The Secretary reddened. '.1 deny all that. It is an obvious attempt to prejudice you, Your Excellency."

But Ennius said, "I am not so easily prejudiced." And then, to Schwartz, " And what am 1 thinking?"

Schwartz replied, "That even if I could see clearly within a man's skull, I need not necessarily tell the truth about what I see."

The Procurator's eyebrows lifted in surprise. "You are correct, quite correct. Do you maintain the truth of the claims put forward by Drs. Arvardan and Shekt?"

"Every word of it?"

"So! Yet unless a second such as you can be found, one who is not involved in the matter, your evidence would not be valid in law even if we could obtain general belief in you as a telepath."

"But it is not a question of the law," cried Arvardan, "but of the safety of the Galaxy.",

"Your Excellency"-the Secretary rose in his seat-"I have a request to make. I would like to have this Joseph Schwartz removed from the room."

"Why so?"

"This man, in addition to reading minds, has certain powers of mental force. I was captured by means of a paralysis induced by this Schwartz. It is my fear that he may attempt something of the sort now against me, or even against you, Your Excellency, that forces me to the request."

Arvardan rose to his feet, but the Secretary overshouted him to say, "No hearing can be fair if a man is present who might subtly influence the mind of the judge by means of admitted mental gifts."

Ennius made his decision quickly. An orderly entered, and Joseph Schwartz, offering no resistance, nor showing the slightest sign of perturbation on his moonlike face, was led away.

To Arvardan it was the final blow.

As for the Secretary, he rose now and for the moment stood there-a squat, grim figure in green; strong in his self-confidence.

He began, in serious, formal style, "Your Excellency, all of Dr. Arvardan's beliefs and statements rest upon the testimony of Dr. Shekt. In turn, Dr. Shekt's beliefs rest upon the dying delirium of one man. And all this, Your Excellency, all this, somehow never reached the surface until after Joseph Schwartz was submitted to the Synapsifier.
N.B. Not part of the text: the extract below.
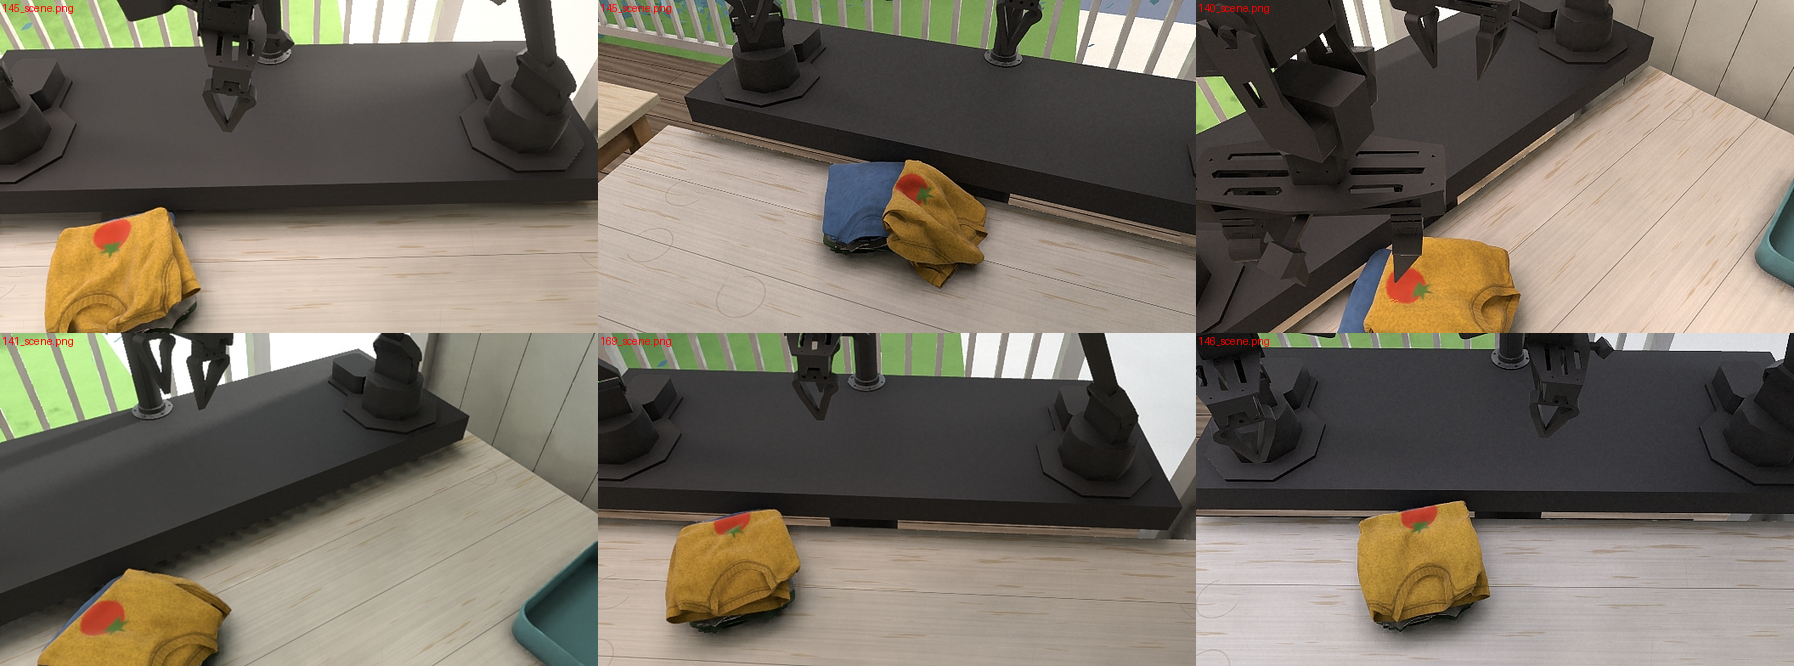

"Who, then, is Joseph Schwartz? Until Joseph Schwartz appeared on the scene, Dr. Shekt was a normal, untroubled man. You yourself, Your Excellency, spent an afternoon with him the day Schwartz was brought in for treatment. Was he abnormal then? Did he inform you of treason against the Empire? Of certain babblings on the part of a dying biochemist? Did he seem even troubled? Or suspicious? He says now that he was instructed by the High Minister to falsify the results of the Synapsifier tests, not to record the names of those treated. Did he tell you that then? Or only now, after that day on which Schwartz appeared?

"Again, who is Joseph Schwartz? He spoke no known language at the time he was brought in. So much we found out for ourselves later, when we first began to suspect the stability of Dr. Shekt's reason. He was brought in by a farmer who knew nothing of his identity, or, indeed, any facts about him at all. Nor have any since been discovered.